For a 1982 work at the IBM Building in Manhattan, Heizer sheared off the top of a large rock and cut grooves into the surface before setting it on supports hidden within a stainless steel structure. Designed as a fountain, the boulder appears to float over running water. He called the work “Levitated Mass” as well, explaining: “I don’t use Greek names as titles, or dedicate artworks to my friends. I simply describe what it is.”

Then there’s the project that is taking longer to build than his epic “Levitated Mass”: a mile-and-a-half-long art installation on private land near his ranch in Nevada, begun in 1970 and still in progress.
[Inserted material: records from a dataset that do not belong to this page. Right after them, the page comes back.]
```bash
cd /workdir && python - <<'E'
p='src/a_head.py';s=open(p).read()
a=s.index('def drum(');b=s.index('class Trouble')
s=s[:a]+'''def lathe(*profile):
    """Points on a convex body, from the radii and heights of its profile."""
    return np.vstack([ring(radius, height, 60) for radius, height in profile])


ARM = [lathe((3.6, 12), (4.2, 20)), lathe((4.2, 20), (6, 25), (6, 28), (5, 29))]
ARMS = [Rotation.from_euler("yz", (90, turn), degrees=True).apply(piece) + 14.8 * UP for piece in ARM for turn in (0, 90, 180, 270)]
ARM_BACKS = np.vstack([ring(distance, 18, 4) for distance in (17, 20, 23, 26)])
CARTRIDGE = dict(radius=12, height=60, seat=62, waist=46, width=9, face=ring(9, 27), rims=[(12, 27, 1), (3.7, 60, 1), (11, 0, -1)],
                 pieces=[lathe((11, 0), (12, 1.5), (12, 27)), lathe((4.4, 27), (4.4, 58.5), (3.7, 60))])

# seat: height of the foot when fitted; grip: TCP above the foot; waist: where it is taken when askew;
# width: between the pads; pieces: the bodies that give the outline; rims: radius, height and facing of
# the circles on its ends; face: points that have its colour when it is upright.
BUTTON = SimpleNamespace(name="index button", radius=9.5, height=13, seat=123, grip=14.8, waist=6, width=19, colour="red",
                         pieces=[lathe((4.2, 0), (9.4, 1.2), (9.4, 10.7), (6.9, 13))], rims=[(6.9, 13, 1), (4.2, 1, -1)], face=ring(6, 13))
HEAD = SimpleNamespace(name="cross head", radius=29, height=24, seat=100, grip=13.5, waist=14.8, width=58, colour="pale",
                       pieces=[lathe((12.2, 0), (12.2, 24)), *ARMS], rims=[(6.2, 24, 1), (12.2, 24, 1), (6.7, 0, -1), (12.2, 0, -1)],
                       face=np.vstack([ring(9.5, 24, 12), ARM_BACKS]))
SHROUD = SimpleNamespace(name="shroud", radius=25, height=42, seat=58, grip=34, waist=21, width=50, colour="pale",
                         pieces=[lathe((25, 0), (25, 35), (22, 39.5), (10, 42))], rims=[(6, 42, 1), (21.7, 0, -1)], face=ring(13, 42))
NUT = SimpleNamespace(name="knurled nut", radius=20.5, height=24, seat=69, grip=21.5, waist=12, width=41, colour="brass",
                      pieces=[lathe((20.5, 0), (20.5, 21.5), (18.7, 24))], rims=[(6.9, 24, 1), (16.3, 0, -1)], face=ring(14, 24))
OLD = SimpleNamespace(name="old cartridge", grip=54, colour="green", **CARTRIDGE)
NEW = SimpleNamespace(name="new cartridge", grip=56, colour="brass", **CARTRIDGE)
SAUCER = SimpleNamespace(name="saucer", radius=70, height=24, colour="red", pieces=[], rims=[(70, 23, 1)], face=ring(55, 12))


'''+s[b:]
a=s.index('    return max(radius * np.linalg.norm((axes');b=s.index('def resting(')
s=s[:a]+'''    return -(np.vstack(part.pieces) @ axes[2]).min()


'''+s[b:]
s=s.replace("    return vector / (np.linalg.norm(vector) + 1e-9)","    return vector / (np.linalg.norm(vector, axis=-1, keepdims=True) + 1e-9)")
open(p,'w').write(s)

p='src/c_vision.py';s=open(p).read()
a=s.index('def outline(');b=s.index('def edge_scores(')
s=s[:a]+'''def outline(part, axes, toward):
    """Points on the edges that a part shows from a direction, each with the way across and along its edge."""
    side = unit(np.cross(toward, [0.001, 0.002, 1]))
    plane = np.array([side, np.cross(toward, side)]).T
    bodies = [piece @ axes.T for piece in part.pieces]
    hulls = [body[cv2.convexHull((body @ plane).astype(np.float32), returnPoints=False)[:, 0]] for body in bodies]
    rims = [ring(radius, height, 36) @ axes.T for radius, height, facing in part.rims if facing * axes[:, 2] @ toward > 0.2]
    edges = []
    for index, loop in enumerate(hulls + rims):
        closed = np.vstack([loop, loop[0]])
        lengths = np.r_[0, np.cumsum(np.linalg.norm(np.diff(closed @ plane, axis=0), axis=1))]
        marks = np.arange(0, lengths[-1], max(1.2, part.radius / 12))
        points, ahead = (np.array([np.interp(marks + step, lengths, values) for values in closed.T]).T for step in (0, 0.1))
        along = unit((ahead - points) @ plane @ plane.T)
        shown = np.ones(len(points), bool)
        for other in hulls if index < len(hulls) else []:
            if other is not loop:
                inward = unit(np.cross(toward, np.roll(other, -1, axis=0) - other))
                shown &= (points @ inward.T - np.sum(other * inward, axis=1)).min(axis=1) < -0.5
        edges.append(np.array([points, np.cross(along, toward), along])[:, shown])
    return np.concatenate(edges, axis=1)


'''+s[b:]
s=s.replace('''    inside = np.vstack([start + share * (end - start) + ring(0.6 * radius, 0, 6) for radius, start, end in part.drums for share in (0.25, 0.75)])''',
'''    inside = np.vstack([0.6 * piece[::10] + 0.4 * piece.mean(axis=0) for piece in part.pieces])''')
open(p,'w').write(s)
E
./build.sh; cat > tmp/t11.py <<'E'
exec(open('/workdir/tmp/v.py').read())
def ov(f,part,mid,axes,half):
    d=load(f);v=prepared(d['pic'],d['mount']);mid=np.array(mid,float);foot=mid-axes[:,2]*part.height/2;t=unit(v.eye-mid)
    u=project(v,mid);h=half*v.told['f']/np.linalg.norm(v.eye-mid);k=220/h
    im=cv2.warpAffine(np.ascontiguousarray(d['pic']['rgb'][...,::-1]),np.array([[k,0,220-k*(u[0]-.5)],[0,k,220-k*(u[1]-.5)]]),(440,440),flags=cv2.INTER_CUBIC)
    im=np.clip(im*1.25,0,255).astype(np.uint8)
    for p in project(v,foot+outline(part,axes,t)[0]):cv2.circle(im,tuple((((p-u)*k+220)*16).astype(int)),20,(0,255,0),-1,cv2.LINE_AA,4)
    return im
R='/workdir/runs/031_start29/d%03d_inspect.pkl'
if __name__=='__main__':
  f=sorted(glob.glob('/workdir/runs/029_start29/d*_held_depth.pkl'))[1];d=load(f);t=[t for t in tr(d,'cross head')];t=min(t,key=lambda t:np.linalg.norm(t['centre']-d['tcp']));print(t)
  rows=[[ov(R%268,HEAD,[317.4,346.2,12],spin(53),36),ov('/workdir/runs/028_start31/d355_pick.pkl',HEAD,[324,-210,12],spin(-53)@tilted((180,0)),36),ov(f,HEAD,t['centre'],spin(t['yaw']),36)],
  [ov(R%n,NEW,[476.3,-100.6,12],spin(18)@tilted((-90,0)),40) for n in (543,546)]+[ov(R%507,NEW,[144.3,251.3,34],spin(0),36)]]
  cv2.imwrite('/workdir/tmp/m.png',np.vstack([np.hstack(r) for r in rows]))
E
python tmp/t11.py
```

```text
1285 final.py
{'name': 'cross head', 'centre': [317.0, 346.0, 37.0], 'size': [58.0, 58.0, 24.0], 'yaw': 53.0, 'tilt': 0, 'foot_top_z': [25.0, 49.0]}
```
Made largely out of earth, “City” consists of geometric depressions, mounds and plazas linked by unpaved roads.

According to the few who have seen it, the project is a compendium of his sculptural ideas comparable in complexity to ancient ceremonial cities like Chichen Itza in the Yucatan.

Asked when the public might be able to see “City,” Heizer said: “It will be done in the next few years. You can’t show it until it’s done.”

Govan, who sits on the board of the foundation that owns the site and raises money for the project, said it is, like a city, “too complex to take in at a glance.”

He first visited the site in 1994 as director of Dia: Beacon, the New York museum known for its support of earthworks. Since then, Govan has become Heizer’s greatest ally in the art world, raising $10 million from private donors to realize “Levitated Mass” and serving as a spokesman for the artist.

While others have criticized Heizer for being prickly or difficult, Govan praises him as “uncompromising” and “self-reliant.” Heizer “is not buddy buddy with a lot of people,” he added.

This has affected the visibility of Heizer’s work, rarely shown at any scale by galleries or museums. Heizer did not, for example, let the Museum of Contemporary Art include any of his work in its upcoming “land art” survey, even though it owns “Double Negative.”

Gehry suspects that Heizer’s personality “evolved as a way to protect the time that an artist needs to make his mark.”

“I envy that,” the architect said.

Documentary filmmaker Doug Pray, who is making a movie that tracks the boulder’s journey from quarry to museum, said he came to admire the artist’s single-minded focus.

“He’s completely involved with the workers — very hands-on and very clear about what he wants, coming from a huge knowledge base of working with stone. He just doesn’t want to sit there and pontificate about his own work,” Pray said.

Or, as Heizer himself likes to say, his art can speak for itself.